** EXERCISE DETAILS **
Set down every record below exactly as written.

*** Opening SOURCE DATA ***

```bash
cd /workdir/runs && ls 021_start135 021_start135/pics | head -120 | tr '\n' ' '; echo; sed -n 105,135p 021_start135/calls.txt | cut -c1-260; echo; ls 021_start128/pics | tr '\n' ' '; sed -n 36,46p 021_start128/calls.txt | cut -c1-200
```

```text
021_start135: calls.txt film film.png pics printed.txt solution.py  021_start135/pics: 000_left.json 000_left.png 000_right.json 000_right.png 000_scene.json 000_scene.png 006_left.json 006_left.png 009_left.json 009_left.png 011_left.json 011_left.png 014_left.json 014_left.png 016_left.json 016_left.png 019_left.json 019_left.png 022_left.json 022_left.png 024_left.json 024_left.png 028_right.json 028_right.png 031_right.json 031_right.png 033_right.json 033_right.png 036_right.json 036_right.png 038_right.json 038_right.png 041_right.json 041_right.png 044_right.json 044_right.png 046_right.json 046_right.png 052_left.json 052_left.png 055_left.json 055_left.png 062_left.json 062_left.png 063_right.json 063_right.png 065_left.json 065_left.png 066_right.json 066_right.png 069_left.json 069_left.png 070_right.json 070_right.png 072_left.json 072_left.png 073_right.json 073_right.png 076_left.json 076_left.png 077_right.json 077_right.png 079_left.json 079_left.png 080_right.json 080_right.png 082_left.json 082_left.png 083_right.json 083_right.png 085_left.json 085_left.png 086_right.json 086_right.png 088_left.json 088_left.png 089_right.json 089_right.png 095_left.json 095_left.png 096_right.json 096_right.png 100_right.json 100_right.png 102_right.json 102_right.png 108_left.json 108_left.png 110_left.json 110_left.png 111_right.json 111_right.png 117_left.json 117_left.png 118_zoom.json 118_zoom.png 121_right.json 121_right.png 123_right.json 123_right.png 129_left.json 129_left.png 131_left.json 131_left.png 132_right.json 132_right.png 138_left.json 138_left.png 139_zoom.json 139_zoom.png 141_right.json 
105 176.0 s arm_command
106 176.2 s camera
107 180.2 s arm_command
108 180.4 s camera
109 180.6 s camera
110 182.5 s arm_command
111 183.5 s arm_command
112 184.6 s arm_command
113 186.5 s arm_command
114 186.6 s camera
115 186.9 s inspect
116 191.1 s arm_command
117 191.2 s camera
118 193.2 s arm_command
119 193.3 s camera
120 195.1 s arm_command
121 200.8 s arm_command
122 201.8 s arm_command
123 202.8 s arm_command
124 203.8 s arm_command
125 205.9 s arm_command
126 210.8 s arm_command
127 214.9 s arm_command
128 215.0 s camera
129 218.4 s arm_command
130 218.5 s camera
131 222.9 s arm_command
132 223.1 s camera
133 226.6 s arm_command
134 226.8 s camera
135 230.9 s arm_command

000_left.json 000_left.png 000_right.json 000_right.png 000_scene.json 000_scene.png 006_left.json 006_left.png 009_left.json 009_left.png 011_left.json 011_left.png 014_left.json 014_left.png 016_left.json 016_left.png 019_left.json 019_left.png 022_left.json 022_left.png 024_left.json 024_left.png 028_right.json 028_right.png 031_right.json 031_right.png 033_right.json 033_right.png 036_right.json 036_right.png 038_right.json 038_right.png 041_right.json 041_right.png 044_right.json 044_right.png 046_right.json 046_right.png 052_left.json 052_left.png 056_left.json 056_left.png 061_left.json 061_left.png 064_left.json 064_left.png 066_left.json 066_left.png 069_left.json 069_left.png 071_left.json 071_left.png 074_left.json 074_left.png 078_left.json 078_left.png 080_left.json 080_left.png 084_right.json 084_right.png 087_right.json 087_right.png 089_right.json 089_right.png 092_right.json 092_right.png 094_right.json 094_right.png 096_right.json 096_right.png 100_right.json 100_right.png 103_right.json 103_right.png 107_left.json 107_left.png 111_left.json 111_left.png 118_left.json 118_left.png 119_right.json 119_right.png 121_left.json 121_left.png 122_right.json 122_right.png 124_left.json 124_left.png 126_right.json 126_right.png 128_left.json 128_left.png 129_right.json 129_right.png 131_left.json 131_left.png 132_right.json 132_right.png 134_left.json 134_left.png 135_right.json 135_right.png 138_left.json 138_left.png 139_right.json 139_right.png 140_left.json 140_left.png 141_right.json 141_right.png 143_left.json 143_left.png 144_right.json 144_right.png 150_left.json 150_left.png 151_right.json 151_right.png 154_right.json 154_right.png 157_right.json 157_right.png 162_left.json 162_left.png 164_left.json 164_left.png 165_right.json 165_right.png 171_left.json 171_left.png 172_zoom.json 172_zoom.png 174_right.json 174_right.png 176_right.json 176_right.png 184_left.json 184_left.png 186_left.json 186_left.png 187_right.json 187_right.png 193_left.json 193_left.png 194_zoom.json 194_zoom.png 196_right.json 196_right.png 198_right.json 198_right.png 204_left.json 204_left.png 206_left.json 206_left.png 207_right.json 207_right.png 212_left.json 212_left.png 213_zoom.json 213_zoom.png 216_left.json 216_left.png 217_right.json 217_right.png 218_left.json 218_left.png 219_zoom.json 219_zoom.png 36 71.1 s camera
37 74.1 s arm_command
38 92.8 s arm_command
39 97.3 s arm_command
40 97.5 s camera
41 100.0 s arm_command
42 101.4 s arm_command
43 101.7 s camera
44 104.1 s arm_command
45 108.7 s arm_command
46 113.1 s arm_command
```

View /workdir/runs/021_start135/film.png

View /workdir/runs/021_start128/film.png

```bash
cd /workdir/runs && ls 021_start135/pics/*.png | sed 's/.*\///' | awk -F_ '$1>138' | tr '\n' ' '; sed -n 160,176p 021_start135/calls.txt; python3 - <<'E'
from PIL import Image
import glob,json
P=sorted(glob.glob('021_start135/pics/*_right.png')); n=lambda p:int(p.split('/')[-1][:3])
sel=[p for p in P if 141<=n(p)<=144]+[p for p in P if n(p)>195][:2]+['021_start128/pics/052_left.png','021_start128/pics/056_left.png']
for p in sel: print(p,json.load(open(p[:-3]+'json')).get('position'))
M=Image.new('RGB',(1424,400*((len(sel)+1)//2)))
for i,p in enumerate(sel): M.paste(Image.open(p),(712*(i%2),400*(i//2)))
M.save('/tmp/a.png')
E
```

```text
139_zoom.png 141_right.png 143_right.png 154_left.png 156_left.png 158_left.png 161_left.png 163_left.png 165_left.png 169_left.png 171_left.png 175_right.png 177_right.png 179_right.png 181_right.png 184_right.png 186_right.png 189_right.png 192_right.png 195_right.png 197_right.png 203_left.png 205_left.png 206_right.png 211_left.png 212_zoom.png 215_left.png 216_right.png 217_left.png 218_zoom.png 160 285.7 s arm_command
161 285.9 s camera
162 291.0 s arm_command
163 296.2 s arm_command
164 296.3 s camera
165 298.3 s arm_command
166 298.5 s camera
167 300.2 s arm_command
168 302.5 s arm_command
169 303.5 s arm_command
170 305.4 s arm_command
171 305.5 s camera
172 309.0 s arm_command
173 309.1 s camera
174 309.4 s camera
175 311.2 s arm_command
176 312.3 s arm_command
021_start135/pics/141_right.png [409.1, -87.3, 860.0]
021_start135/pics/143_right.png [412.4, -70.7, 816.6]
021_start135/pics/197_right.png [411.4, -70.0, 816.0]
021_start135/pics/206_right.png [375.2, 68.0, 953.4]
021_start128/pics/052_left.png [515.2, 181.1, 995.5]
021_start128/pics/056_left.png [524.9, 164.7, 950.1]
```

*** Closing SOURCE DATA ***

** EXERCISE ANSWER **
```bash
cd /workdir/runs && ls 021_start135 021_start135/pics | head -120 | tr '\n' ' '; echo; sed -n 105,135p 021_start135/calls.txt | cut -c1-260; echo; ls 021_start128/pics | tr '\n' ' '; sed -n 36,46p 021_start128/calls.txt | cut -c1-200
```

```text
021_start135: calls.txt film film.png pics printed.txt solution.py  021_start135/pics: 000_left.json 000_left.png 000_right.json 000_right.png 000_scene.json 000_scene.png 006_left.json 006_left.png 009_left.json 009_left.png 011_left.json 011_left.png 014_left.json 014_left.png 016_left.json 016_left.png 019_left.json 019_left.png 022_left.json 022_left.png 024_left.json 024_left.png 028_right.json 028_right.png 031_right.json 031_right.png 033_right.json 033_right.png 036_right.json 036_right.png 038_right.json 038_right.png 041_right.json 041_right.png 044_right.json 044_right.png 046_right.json 046_right.png 052_left.json 052_left.png 055_left.json 055_left.png 062_left.json 062_left.png 063_right.json 063_right.png 065_left.json 065_left.png 066_right.json 066_right.png 069_left.json 069_left.png 070_right.json 070_right.png 072_left.json 072_left.png 073_right.json 073_right.png 076_left.json 076_left.png 077_right.json 077_right.png 079_left.json 079_left.png 080_right.json 080_right.png 082_left.json 082_left.png 083_right.json 083_right.png 085_left.json 085_left.png 086_right.json 086_right.png 088_left.json 088_left.png 089_right.json 089_right.png 095_left.json 095_left.png 096_right.json 096_right.png 100_right.json 100_right.png 102_right.json 102_right.png 108_left.json 108_left.png 110_left.json 110_left.png 111_right.json 111_right.png 117_left.json 117_left.png 118_zoom.json 118_zoom.png 121_right.json 121_right.png 123_right.json 123_right.png 129_left.json 129_left.png 131_left.json 131_left.png 132_right.json 132_right.png 138_left.json 138_left.png 139_zoom.json 139_zoom.png 141_right.json 
105 176.0 s arm_command
106 176.2 s camera
107 180.2 s arm_command
108 180.4 s camera
109 180.6 s camera
110 182.5 s arm_command
111 183.5 s arm_command
112 184.6 s arm_command
113 186.5 s arm_command
114 186.6 s camera
115 186.9 s inspect
116 191.1 s arm_command
117 191.2 s camera
118 193.2 s arm_command
119 193.3 s camera
120 195.1 s arm_command
121 200.8 s arm_command
122 201.8 s arm_command
123 202.8 s arm_command
124 203.8 s arm_command
125 205.9 s arm_command
126 210.8 s arm_command
127 214.9 s arm_command
128 215.0 s camera
129 218.4 s arm_command
130 218.5 s camera
131 222.9 s arm_command
132 223.1 s camera
133 226.6 s arm_command
134 226.8 s camera
135 230.9 s arm_command

000_left.json 000_left.png 000_right.json 000_right.png 000_scene.json 000_scene.png 006_left.json 006_left.png 009_left.json 009_left.png 011_left.json 011_left.png 014_left.json 014_left.png 016_left.json 016_left.png 019_left.json 019_left.png 022_left.json 022_left.png 024_left.json 024_left.png 028_right.json 028_right.png 031_right.json 031_right.png 033_right.json 033_right.png 036_right.json 036_right.png 038_right.json 038_right.png 041_right.json 041_right.png 044_right.json 044_right.png 046_right.json 046_right.png 052_left.json 052_left.png 056_left.json 056_left.png 061_left.json 061_left.png 064_left.json 064_left.png 066_left.json 066_left.png 069_left.json 069_left.png 071_left.json 071_left.png 074_left.json 074_left.png 078_left.json 078_left.png 080_left.json 080_left.png 084_right.json 084_right.png 087_right.json 087_right.png 089_right.json 089_right.png 092_right.json 092_right.png 094_right.json 094_right.png 096_right.json 096_right.png 100_right.json 100_right.png 103_right.json 103_right.png 107_left.json 107_left.png 111_left.json 111_left.png 118_left.json 118_left.png 119_right.json 119_right.png 121_left.json 121_left.png 122_right.json 122_right.png 124_left.json 124_left.png 126_right.json 126_right.png 128_left.json 128_left.png 129_right.json 129_right.png 131_left.json 131_left.png 132_right.json 132_right.png 134_left.json 134_left.png 135_right.json 135_right.png 138_left.json 138_left.png 139_right.json 139_right.png 140_left.json 140_left.png 141_right.json 141_right.png 143_left.json 143_left.png 144_right.json 144_right.png 150_left.json 150_left.png 151_right.json 151_right.png 154_right.json 154_right.png 157_right.json 157_right.png 162_left.json 162_left.png 164_left.json 164_left.png 165_right.json 165_right.png 171_left.json 171_left.png 172_zoom.json 172_zoom.png 174_right.json 174_right.png 176_right.json 176_right.png 184_left.json 184_left.png 186_left.json 186_left.png 187_right.json 187_right.png 193_left.json 193_left.png 194_zoom.json 194_zoom.png 196_right.json 196_right.png 198_right.json 198_right.png 204_left.json 204_left.png 206_left.json 206_left.png 207_right.json 207_right.png 212_left.json 212_left.png 213_zoom.json 213_zoom.png 216_left.json 216_left.png 217_right.json 217_right.png 218_left.json 218_left.png 219_zoom.json 219_zoom.png 36 71.1 s camera
37 74.1 s arm_command
38 92.8 s arm_command
39 97.3 s arm_command
40 97.5 s camera
41 100.0 s arm_command
42 101.4 s arm_command
43 101.7 s camera
44 104.1 s arm_command
45 108.7 s arm_command
46 113.1 s arm_command
```

View /workdir/runs/021_start135/film.png

View /workdir/runs/021_start128/film.png

```bash
cd /workdir/runs && ls 021_start135/pics/*.png | sed 's/.*\///' | awk -F_ '$1>138' | tr '\n' ' '; sed -n 160,176p 021_start135/calls.txt; python3 - <<'E'
from PIL import Image
import glob,json
P=sorted(glob.glob('021_start135/pics/*_right.png')); n=lambda p:int(p.split('/')[-1][:3])
sel=[p for p in P if 141<=n(p)<=144]+[p for p in P if n(p)>195][:2]+['021_start128/pics/052_left.png','021_start128/pics/056_left.png']
for p in sel: print(p,json.load(open(p[:-3]+'json')).get('position'))
M=Image.new('RGB',(1424,400*((len(sel)+1)//2)))
for i,p in enumerate(sel): M.paste(Image.open(p),(712*(i%2),400*(i//2)))
M.save('/tmp/a.png')
E
```

```text
139_zoom.png 141_right.png 143_right.png 154_left.png 156_left.png 158_left.png 161_left.png 163_left.png 165_left.png 169_left.png 171_left.png 175_right.png 177_right.png 179_right.png 181_right.png 184_right.png 186_right.png 189_right.png 192_right.png 195_right.png 197_right.png 203_left.png 205_left.png 206_right.png 211_left.png 212_zoom.png 215_left.png 216_right.png 217_left.png 218_zoom.png 160 285.7 s arm_command
161 285.9 s camera
162 291.0 s arm_command
163 296.2 s arm_command
164 296.3 s camera
165 298.3 s arm_command
166 298.5 s camera
167 300.2 s arm_command
168 302.5 s arm_command
169 303.5 s arm_command
170 305.4 s arm_command
171 305.5 s camera
172 309.0 s arm_command
173 309.1 s camera
174 309.4 s camera
175 311.2 s arm_command
176 312.3 s arm_command
021_start135/pics/141_right.png [409.1, -87.3, 860.0]
021_start135/pics/143_right.png [412.4, -70.7, 816.6]
021_start135/pics/197_right.png [411.4, -70.0, 816.0]
021_start135/pics/206_right.png [375.2, 68.0, 953.4]
021_start128/pics/052_left.png [515.2, 181.1, 995.5]
021_start128/pics/056_left.png [524.9, 164.7, 950.1]
```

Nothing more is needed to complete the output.